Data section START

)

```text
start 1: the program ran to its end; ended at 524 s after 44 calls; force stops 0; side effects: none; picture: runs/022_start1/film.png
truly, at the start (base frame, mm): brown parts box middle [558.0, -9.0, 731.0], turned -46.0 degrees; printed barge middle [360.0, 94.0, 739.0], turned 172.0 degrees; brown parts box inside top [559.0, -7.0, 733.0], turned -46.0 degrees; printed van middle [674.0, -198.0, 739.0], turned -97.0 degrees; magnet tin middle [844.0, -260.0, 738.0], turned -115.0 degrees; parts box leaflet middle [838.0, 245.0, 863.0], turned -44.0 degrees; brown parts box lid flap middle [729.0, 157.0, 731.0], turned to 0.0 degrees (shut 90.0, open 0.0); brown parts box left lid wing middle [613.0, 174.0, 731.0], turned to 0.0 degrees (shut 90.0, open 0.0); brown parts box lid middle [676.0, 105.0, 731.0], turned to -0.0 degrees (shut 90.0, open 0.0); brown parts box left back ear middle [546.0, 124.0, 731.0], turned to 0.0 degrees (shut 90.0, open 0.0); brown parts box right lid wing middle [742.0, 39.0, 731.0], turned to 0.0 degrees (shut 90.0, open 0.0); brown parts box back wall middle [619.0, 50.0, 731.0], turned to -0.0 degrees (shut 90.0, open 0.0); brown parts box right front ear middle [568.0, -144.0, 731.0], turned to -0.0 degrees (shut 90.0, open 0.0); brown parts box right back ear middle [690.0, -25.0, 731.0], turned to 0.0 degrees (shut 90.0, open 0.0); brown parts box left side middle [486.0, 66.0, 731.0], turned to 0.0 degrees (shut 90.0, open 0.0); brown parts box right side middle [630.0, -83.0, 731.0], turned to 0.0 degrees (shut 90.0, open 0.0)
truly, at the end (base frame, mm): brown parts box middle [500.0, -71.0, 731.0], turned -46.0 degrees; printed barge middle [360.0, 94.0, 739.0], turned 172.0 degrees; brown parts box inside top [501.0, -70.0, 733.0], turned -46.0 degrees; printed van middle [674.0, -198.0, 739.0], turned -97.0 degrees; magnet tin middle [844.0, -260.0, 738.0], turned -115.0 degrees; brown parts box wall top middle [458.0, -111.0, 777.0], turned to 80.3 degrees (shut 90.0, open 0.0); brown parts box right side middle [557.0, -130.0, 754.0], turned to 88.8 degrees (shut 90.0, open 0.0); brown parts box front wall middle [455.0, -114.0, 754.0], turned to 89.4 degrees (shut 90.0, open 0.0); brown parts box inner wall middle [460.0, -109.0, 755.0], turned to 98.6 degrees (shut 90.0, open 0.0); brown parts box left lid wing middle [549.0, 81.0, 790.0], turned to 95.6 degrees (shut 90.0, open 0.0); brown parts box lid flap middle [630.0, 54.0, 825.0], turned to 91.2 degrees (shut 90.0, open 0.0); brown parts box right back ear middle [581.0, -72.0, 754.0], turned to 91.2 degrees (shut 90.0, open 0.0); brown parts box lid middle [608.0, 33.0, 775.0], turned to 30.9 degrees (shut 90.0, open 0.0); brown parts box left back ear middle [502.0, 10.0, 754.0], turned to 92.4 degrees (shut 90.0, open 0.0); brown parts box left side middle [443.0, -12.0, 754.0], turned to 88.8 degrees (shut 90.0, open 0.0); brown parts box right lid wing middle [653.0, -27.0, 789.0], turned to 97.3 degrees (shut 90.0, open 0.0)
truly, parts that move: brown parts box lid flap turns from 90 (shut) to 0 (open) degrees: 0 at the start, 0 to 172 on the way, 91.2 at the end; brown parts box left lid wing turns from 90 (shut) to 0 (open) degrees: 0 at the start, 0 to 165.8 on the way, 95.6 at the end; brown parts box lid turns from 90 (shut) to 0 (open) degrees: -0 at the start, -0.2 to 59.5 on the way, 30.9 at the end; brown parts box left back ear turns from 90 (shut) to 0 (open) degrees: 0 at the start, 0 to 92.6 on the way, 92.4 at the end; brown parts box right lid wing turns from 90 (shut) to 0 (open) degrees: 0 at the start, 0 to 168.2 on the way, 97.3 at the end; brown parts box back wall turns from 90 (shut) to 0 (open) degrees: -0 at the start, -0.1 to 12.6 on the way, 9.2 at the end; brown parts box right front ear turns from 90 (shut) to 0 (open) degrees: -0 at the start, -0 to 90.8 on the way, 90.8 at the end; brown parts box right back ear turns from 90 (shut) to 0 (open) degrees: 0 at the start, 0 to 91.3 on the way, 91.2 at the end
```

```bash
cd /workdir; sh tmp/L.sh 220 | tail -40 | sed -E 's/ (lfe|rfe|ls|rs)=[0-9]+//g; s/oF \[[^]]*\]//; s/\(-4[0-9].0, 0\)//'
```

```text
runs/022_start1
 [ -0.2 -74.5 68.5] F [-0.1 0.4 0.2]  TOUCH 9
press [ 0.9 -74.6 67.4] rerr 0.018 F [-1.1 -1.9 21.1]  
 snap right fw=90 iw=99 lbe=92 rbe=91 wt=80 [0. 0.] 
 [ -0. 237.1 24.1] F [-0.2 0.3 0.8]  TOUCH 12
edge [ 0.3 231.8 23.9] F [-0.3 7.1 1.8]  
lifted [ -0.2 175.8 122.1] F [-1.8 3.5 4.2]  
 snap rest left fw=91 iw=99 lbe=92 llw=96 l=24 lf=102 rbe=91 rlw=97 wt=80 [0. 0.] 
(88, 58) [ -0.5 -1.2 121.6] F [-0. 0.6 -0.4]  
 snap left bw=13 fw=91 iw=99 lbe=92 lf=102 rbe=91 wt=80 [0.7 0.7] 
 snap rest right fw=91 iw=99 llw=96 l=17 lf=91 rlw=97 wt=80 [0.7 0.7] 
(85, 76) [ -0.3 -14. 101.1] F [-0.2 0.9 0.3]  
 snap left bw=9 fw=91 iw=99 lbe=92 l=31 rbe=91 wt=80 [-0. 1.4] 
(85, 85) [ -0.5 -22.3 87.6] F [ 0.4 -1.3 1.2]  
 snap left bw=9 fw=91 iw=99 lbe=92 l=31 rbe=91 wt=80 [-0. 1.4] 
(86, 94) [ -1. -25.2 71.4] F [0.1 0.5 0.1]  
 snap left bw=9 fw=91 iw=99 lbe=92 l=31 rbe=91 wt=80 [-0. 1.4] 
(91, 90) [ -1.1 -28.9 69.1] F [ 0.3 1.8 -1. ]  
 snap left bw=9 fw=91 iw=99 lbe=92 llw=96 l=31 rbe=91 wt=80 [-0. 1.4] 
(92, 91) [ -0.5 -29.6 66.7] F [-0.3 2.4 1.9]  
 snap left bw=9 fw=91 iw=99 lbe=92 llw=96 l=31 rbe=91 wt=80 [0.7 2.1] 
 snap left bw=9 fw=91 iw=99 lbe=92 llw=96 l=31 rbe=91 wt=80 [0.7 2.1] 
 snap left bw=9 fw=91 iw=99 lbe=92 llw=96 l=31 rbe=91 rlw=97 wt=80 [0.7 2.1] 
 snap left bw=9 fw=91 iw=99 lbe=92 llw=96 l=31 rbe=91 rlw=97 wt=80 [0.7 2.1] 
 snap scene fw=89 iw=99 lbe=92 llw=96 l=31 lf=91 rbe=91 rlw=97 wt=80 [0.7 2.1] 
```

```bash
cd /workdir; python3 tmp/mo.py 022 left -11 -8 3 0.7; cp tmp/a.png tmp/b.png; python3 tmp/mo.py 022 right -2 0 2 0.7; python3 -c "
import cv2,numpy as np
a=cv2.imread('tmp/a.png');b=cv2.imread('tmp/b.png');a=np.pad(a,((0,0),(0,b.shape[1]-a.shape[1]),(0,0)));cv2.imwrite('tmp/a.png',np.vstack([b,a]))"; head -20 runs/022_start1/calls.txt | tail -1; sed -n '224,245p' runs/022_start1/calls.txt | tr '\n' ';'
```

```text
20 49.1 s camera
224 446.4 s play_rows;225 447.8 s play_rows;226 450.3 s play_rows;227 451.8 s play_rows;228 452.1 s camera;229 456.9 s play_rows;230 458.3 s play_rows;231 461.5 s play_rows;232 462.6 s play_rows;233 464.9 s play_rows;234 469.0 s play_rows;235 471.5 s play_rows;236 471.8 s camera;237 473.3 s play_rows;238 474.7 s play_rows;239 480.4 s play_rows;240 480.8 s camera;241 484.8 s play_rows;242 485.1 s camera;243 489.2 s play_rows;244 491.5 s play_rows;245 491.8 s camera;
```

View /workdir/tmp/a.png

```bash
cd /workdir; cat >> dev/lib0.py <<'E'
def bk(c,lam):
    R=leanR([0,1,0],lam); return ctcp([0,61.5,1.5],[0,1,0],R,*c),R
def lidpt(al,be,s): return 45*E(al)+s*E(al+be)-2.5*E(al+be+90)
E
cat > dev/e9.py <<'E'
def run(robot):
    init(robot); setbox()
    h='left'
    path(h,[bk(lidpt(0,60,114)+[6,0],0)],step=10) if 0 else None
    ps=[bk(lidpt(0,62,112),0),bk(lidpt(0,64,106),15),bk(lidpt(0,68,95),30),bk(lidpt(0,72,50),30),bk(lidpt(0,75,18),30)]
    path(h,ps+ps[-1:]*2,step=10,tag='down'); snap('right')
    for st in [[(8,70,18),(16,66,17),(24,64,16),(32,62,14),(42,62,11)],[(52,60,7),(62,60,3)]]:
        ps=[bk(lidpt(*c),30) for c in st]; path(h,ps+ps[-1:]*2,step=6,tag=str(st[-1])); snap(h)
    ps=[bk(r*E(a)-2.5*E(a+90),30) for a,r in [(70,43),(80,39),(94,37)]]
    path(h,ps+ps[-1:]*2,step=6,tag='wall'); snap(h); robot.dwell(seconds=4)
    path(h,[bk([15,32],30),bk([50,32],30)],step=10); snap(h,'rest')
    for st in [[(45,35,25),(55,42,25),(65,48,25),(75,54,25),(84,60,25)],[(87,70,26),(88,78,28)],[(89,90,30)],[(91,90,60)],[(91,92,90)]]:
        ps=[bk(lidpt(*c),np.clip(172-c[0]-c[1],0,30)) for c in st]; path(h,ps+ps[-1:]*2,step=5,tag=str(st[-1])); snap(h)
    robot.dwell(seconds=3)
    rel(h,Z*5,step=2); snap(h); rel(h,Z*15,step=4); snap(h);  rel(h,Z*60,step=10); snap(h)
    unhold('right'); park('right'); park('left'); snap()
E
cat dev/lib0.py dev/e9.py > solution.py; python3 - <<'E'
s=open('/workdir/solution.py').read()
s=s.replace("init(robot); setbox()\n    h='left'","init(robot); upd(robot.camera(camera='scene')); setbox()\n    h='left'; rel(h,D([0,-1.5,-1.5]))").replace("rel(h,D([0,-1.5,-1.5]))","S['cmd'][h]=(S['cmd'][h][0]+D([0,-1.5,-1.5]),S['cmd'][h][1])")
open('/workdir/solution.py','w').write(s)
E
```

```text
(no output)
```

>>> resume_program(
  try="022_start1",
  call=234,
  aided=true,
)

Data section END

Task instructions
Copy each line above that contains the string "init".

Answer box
    init(robot); setbox()
s=s.replace("init(robot); setbox()\n    h='left'","init(robot); upd(robot.camera(camera='scene')); setbox()\n    h='left'; rel(h,D([0,-1.5,-1.5]))").replace("rel(h,D([0,-1.5,-1.5]))","S['cmd'][h]=(S['cmd'][h][0]+D([0,-1.5,-1.5]),S['cmd'][h][1])")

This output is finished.